Well, I guess that settles that.

"We do not torture," President Bush said on Monday. Never mind all those torture pictures from Abu Ghraib. Never mind all those torture stories from Guantanamo Bay. Never mind the 2002 Justice Department memo that sought to justify torture. Never mind reports of U.S. officials sending detainees to other countries for torture. Never mind Dick Cheney lobbying to exempt the CIA from rules prohibiting torture.

"We do not torture," said the president. And that's that, right? I mean, if you can't believe the Bush administration, who can you believe? No torture. Period, end of sentence.

But . . . What does it say to you that the claim even has to be made?

Bush spoke in Panama on the last day of a five-day swing through Latin America to promote free trade. He was addressing controversy over secret CIA prisons in foreign countries. America, Bush reminded us in case it had slipped our minds in the 20 minutes since he last reminded us, is at war.

Guess that would explain all the dead people. And yes, war is not a nice business under the best of circumstances. It is less so when you fight a stateless enemy that strikes from shadows.

But we've been at war before, nasty, brutish wars, one war with civilization itself on the line, yet somehow we always managed to be the good guy. That is not to say our soldiers and sailors and fliers were always good, immune from committing atrocities. It is not to say our officials were always good, untouched by dirty deeds done in clandestine ways. Finally, it is not to say our cause was always good, free from the taint of imperialism or expedience.

But we - the collective we, the official we, the face shown in light of day we - were the good guys.

It occurs to me that maybe I've larded that statement with so many caveats as to drain it of meaning. I'm not trying to be cute. Rather, I'm trying not to sound naive while at the same time getting at something important:

We were the nation of moral authority, the nation of moral high ground, the nation that lectured other nations about human rights. And you know what? People believed us. They rush to our shores because there is freedom here, yes; because there is opportunity here, yes; but also because we stood for something, which was more than the tin-pot tyrants who ran their countries could ever say.

What a difference a presidency makes. "We do not torture," he says.

When I heard that, my first thought was a one-liner: he's been torturing me for years. But you know, this just ain't funny.

In the name of fighting terror, we have terrorized, and in the name of defending our values, we have betrayed them. We have imprisoned Muslims in America and refused to say if we had them, why we had them, or even to provide them attorneys. We have passed laws making it easier for government to snoop into what you read, who you talk to, where you go. We have equated dissent with lack of patriotism, disagreement with treason. And we have tortured.

Yes, Bush says we don't do that kind of thing but, to paraphrase Groucho Marx, who you going to believe, him or your lying eyes?

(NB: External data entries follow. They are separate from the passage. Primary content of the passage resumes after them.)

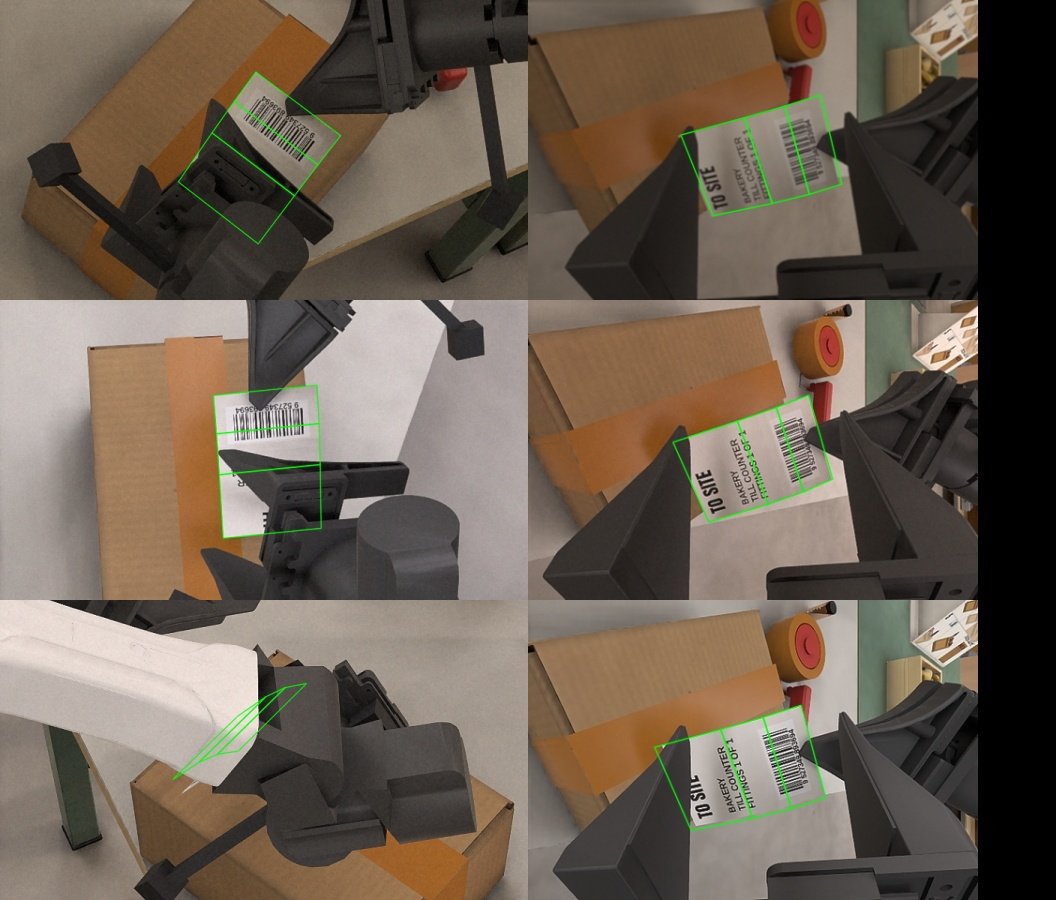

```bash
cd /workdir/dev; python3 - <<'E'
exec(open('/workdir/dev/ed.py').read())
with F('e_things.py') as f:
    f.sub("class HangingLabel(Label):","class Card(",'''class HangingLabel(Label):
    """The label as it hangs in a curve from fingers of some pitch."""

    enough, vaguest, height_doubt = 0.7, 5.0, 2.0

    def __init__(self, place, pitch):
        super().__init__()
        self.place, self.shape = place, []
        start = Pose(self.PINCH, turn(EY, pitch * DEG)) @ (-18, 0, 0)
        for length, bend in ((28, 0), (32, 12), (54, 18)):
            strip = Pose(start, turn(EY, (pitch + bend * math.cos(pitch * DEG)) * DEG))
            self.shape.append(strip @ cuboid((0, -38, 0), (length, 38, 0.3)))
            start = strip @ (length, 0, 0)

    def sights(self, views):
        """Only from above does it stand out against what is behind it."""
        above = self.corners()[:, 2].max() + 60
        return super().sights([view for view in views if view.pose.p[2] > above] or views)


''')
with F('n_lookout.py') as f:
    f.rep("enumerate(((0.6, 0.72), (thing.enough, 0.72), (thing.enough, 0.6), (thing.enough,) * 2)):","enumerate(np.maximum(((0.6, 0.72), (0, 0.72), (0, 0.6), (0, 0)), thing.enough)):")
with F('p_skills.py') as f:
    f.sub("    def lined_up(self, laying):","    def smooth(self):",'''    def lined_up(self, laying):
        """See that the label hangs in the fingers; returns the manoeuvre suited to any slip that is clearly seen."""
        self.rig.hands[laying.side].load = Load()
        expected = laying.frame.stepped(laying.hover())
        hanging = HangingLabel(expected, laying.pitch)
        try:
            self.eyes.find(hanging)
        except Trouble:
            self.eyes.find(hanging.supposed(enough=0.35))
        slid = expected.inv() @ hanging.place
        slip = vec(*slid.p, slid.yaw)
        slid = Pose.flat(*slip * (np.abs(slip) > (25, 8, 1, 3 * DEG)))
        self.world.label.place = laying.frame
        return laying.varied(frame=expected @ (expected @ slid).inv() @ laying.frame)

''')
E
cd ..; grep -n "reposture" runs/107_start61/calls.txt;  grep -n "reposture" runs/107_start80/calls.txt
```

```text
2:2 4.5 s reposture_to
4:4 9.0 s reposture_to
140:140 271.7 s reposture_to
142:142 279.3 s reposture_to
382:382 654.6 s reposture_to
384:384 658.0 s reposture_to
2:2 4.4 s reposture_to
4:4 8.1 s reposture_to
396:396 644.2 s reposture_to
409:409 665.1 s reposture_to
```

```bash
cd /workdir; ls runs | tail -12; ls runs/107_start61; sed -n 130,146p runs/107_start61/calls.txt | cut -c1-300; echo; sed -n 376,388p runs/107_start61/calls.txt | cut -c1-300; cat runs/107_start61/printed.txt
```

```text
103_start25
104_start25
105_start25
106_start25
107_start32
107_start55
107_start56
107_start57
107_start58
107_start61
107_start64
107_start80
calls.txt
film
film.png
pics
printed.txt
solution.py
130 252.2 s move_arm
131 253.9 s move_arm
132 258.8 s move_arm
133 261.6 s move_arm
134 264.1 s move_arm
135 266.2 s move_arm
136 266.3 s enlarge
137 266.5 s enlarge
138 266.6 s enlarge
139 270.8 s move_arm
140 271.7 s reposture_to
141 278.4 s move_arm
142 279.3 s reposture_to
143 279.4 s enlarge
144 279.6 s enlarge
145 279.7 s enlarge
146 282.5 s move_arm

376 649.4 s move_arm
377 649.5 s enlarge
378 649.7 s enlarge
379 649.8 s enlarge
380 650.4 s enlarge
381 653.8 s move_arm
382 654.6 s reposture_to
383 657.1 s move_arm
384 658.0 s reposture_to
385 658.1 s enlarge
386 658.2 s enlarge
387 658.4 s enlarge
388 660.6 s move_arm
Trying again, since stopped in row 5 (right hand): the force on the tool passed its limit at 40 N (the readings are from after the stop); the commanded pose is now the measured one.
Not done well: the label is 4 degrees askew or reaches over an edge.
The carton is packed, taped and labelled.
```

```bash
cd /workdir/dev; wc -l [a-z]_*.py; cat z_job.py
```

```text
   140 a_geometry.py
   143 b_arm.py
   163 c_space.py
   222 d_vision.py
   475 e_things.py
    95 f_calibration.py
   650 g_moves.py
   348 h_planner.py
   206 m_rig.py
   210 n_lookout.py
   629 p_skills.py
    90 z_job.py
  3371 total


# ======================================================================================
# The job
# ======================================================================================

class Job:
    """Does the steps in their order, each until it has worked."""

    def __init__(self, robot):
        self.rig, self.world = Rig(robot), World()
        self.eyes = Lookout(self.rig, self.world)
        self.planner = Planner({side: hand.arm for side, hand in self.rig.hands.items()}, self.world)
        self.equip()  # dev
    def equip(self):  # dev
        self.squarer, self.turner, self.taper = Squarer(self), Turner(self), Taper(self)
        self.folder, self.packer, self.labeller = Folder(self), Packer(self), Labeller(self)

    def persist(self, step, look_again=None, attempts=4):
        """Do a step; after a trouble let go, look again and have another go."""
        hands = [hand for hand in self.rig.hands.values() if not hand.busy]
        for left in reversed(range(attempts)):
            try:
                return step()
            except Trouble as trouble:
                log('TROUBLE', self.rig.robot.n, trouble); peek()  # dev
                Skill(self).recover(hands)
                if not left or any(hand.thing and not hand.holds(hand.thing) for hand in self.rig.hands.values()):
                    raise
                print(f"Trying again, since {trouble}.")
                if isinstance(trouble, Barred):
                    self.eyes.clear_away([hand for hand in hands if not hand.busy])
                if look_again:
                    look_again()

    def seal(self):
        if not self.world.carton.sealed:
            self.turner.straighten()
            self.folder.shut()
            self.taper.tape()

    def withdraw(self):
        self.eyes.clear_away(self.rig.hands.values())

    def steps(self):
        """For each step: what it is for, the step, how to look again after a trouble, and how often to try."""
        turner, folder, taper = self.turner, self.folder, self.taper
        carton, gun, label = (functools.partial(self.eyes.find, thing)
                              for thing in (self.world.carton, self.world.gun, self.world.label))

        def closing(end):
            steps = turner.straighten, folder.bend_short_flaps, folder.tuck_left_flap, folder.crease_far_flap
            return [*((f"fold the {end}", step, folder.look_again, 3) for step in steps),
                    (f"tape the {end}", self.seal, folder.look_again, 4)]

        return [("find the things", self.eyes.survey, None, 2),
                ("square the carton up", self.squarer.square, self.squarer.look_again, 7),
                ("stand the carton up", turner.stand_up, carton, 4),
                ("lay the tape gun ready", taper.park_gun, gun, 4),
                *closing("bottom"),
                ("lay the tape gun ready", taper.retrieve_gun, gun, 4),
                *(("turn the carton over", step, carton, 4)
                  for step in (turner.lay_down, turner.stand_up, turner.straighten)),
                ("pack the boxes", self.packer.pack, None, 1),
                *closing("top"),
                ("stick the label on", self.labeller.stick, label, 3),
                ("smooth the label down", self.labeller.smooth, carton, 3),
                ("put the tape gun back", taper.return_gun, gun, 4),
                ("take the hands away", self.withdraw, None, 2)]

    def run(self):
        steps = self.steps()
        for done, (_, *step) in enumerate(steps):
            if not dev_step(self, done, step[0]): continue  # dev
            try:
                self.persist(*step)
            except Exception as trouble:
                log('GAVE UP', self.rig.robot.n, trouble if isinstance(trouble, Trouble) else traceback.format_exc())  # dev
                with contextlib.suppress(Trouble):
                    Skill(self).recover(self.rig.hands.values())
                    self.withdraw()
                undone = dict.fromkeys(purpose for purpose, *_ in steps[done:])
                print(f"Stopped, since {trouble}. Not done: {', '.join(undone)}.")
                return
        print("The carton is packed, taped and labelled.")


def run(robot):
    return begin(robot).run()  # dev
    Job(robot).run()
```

We ignore our lying eyes, I think, because we are afraid, because we saw what happened Sept. 11 and we never want to see it again. I'd never suggest we ought not fear terrorism. But we should also fear the nation we are becoming in response. We should fear the fact that we have abrogated moral authority, retreated from moral high ground, become like those we once chastised.

"We do not torture," says the president. I can remember when that went without saying.